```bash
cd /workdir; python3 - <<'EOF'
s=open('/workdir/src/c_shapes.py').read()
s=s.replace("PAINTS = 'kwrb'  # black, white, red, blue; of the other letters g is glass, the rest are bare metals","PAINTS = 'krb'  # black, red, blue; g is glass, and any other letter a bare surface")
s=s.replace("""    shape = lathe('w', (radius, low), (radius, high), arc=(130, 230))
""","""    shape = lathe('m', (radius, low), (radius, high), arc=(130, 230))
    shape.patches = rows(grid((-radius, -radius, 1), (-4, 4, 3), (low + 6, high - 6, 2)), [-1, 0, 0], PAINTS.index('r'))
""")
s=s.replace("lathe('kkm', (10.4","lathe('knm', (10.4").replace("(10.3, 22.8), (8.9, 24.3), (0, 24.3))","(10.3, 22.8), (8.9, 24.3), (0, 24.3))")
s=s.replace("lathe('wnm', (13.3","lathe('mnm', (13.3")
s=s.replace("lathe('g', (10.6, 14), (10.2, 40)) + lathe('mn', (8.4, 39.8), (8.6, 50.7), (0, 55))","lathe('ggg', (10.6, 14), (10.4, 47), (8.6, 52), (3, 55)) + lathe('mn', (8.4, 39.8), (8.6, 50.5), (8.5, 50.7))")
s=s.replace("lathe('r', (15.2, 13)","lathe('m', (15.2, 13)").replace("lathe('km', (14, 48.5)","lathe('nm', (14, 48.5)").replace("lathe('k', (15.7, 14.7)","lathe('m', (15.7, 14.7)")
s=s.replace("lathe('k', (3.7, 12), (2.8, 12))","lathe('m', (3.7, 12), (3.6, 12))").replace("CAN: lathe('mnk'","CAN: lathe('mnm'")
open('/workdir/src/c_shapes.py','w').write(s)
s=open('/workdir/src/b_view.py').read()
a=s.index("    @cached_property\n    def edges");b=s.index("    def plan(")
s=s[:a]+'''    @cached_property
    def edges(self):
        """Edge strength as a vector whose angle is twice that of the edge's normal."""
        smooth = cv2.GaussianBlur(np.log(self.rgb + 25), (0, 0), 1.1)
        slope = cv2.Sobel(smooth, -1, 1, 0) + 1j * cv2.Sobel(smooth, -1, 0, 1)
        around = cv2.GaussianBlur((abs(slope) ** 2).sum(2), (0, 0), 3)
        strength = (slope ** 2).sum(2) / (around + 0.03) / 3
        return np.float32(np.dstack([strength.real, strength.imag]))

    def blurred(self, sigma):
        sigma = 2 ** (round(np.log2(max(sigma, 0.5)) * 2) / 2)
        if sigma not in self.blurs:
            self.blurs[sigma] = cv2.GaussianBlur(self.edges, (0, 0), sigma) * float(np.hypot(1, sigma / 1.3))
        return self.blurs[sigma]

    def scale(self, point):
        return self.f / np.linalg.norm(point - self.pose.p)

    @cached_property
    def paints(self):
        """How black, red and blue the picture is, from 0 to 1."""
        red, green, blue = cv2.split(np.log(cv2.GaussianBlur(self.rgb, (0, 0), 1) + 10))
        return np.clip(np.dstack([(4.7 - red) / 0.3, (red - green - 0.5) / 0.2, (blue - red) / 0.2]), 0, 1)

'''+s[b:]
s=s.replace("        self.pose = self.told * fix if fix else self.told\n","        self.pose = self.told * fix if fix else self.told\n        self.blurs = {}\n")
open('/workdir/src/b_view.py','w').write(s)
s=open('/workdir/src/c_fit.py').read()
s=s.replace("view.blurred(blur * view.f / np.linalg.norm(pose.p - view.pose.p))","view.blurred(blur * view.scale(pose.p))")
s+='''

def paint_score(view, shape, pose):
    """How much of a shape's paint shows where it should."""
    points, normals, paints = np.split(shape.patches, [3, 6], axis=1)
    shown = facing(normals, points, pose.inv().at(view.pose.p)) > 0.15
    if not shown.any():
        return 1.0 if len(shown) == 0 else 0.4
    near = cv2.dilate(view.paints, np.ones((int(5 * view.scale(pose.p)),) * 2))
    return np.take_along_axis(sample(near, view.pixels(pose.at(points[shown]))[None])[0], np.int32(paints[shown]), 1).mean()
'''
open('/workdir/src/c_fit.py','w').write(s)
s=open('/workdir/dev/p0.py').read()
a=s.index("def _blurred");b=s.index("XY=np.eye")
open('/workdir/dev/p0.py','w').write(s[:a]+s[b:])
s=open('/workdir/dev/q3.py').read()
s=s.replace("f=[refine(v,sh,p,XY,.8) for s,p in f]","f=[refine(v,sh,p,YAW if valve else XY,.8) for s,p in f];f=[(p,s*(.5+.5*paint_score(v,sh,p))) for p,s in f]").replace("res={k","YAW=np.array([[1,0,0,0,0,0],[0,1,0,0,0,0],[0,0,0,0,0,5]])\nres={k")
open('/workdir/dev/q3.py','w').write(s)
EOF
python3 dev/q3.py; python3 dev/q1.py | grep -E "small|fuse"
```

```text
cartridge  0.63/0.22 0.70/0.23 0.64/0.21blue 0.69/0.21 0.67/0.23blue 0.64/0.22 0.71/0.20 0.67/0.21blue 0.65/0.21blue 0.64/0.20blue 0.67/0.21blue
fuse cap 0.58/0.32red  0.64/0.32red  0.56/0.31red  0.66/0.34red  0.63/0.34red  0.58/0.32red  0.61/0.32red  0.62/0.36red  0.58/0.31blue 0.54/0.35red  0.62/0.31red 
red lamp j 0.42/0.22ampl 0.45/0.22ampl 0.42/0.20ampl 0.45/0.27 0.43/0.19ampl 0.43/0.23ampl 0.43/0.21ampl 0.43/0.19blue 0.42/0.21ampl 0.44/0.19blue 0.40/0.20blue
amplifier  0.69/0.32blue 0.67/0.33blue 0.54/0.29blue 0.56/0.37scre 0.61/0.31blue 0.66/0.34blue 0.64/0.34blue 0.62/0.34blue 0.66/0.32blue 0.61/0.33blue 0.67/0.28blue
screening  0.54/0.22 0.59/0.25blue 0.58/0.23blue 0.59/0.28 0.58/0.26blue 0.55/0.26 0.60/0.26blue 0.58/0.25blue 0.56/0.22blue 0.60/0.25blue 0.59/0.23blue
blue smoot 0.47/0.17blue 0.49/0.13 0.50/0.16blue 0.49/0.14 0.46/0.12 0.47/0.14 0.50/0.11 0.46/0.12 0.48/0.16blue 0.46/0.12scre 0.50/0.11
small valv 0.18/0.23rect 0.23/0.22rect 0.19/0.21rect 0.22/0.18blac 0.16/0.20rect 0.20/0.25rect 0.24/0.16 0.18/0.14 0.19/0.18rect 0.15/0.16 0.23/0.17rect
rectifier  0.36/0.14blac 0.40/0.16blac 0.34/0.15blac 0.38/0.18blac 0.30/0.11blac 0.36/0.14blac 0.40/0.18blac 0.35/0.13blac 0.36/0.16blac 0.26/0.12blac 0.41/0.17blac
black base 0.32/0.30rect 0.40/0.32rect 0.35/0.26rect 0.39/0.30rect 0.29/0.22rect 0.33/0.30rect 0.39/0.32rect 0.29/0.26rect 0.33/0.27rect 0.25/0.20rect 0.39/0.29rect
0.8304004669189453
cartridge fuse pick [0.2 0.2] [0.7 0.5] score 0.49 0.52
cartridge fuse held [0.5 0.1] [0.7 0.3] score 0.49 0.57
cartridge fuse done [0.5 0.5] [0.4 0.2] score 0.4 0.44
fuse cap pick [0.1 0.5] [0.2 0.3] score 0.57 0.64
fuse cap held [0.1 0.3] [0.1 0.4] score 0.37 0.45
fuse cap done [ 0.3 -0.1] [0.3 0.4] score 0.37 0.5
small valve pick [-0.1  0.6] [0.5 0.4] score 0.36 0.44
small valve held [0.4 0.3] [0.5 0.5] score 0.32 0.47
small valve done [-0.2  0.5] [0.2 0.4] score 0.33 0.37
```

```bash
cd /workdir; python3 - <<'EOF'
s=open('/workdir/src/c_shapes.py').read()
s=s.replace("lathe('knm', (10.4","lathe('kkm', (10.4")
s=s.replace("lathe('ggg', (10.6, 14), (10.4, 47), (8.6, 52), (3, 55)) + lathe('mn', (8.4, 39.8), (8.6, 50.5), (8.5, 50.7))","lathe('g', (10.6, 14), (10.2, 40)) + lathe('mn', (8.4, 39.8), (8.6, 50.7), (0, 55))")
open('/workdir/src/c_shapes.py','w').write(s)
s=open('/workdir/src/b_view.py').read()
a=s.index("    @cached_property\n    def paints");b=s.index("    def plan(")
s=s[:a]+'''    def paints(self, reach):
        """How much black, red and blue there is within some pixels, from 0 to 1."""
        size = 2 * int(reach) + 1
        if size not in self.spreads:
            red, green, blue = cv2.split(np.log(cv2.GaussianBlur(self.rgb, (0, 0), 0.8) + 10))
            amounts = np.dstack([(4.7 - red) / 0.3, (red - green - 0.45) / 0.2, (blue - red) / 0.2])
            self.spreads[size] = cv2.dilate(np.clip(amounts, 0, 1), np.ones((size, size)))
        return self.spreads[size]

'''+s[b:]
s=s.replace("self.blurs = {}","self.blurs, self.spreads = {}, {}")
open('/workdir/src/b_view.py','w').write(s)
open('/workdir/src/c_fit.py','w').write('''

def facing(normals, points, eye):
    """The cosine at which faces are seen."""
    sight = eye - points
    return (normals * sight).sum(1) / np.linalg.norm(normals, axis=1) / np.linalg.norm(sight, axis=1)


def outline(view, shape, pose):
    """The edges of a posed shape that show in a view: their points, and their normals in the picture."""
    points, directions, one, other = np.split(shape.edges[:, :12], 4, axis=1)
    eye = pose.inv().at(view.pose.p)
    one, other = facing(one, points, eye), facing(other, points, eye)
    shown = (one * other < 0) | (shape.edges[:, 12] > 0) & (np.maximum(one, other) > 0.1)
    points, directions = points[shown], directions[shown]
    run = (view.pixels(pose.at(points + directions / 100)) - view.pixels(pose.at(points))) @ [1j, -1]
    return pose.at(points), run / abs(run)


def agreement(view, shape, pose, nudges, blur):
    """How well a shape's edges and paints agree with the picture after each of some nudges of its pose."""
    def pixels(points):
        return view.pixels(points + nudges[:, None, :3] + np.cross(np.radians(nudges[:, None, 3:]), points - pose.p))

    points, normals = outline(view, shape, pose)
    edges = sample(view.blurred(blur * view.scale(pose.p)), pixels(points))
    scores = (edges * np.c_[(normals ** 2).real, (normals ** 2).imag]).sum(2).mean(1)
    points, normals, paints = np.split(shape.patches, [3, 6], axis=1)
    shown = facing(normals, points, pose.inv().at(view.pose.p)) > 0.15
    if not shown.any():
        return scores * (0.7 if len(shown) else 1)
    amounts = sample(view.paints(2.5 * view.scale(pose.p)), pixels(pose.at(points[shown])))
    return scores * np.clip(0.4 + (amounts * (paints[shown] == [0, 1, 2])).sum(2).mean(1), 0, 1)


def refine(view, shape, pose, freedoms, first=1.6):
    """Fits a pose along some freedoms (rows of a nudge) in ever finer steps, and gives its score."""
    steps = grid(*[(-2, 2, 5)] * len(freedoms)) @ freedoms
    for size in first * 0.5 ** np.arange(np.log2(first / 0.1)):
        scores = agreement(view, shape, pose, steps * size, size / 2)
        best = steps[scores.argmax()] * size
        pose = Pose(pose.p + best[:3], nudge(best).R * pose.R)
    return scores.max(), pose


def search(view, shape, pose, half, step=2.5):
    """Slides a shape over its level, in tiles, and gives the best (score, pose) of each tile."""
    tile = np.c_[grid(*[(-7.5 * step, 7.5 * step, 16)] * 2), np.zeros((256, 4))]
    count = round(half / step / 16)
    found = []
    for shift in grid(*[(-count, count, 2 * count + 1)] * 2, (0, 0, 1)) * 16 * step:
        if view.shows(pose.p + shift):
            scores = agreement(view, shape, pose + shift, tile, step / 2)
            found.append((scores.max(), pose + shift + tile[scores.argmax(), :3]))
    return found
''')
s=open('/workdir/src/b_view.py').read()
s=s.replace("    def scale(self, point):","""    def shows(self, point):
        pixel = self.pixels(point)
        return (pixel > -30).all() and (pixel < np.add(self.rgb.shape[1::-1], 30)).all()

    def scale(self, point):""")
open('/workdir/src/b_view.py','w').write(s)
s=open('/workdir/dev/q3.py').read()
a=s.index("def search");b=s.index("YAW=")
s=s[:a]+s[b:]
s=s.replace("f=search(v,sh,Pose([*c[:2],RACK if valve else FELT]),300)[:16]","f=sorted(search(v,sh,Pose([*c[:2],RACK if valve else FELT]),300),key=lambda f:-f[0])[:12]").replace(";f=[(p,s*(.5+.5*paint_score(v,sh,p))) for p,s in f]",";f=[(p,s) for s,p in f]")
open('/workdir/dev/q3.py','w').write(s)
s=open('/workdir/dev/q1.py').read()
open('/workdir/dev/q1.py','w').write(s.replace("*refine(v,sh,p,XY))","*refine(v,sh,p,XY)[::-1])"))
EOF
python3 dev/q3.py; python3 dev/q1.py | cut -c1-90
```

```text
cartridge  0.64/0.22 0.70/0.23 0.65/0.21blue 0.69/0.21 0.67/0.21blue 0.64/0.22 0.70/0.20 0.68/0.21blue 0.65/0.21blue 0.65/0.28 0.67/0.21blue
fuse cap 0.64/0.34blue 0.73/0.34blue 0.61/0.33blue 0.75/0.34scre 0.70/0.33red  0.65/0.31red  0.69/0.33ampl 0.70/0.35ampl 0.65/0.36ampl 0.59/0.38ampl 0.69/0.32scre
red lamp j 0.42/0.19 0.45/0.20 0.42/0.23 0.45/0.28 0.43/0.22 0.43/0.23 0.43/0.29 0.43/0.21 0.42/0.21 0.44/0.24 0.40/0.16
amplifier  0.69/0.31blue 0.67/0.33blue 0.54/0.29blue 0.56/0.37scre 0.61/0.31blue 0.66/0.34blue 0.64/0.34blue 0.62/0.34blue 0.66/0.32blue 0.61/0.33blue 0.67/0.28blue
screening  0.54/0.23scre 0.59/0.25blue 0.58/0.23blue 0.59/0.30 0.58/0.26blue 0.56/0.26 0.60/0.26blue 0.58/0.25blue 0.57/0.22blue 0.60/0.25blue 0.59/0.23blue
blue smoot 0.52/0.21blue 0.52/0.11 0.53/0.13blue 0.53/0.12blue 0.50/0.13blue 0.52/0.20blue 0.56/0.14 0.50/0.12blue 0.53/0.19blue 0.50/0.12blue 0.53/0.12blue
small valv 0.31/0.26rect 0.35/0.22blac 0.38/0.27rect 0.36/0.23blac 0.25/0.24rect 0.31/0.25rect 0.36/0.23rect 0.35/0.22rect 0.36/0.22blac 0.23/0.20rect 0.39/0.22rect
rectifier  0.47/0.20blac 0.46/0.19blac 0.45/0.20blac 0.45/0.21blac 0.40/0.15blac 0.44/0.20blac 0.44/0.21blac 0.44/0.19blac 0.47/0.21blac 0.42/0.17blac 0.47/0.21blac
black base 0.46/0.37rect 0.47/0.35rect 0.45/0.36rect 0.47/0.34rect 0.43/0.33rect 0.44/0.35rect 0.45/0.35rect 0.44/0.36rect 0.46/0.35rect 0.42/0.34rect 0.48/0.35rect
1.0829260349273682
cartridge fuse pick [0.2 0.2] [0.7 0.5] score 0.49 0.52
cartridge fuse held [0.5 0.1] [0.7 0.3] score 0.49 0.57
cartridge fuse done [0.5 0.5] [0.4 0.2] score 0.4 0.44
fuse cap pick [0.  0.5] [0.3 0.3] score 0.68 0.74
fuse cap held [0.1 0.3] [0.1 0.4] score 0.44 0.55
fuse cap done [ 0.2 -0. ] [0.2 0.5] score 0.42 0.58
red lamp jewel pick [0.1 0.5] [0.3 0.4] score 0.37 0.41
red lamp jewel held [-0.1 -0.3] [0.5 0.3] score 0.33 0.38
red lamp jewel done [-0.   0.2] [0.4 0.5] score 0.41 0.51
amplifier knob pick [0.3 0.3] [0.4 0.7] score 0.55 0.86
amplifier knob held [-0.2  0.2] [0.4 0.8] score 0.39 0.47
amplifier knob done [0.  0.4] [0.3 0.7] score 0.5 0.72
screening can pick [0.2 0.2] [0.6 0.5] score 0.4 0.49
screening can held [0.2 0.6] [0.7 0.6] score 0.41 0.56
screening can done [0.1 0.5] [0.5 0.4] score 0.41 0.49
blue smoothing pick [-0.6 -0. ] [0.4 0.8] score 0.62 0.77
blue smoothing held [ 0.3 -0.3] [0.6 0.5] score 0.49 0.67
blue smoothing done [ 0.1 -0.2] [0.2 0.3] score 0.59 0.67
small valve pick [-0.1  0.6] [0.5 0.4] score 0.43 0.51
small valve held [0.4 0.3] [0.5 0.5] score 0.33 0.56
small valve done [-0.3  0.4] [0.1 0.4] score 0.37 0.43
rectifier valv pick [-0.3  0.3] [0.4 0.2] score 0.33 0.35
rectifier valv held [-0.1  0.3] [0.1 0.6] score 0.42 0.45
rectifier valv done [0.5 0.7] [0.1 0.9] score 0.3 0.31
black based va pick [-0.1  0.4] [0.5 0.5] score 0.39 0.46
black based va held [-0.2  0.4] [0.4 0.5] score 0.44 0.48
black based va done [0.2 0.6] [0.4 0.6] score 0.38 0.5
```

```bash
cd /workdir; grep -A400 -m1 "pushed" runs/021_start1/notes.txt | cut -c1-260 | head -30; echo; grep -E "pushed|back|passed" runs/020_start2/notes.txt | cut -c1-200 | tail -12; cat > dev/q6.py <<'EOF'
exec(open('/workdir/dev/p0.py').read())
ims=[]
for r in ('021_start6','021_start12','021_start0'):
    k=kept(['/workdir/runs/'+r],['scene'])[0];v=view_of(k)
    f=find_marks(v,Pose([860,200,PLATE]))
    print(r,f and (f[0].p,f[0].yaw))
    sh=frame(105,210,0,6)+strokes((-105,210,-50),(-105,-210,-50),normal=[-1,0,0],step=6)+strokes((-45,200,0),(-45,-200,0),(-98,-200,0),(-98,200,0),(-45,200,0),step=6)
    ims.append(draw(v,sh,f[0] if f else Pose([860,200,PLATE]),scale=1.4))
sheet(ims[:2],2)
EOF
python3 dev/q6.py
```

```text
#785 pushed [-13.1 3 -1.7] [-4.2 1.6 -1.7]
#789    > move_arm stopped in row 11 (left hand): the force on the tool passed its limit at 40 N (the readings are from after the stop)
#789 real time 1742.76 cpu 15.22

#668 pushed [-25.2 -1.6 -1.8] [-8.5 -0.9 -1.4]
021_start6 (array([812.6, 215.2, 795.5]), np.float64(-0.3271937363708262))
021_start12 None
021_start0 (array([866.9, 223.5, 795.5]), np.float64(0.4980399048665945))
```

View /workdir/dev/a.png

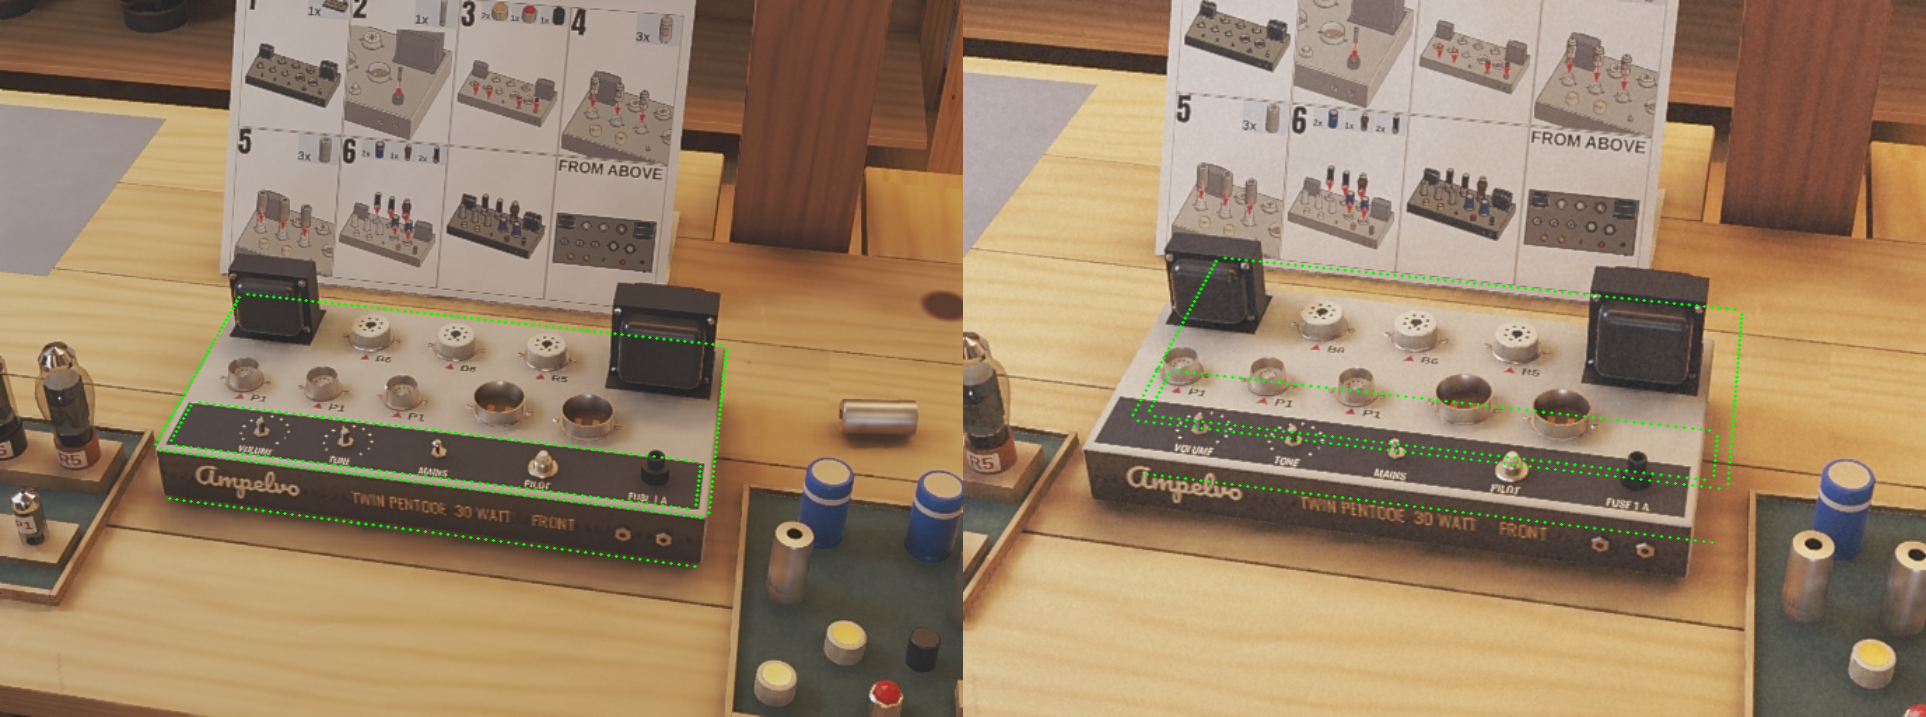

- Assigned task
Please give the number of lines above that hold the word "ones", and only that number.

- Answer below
2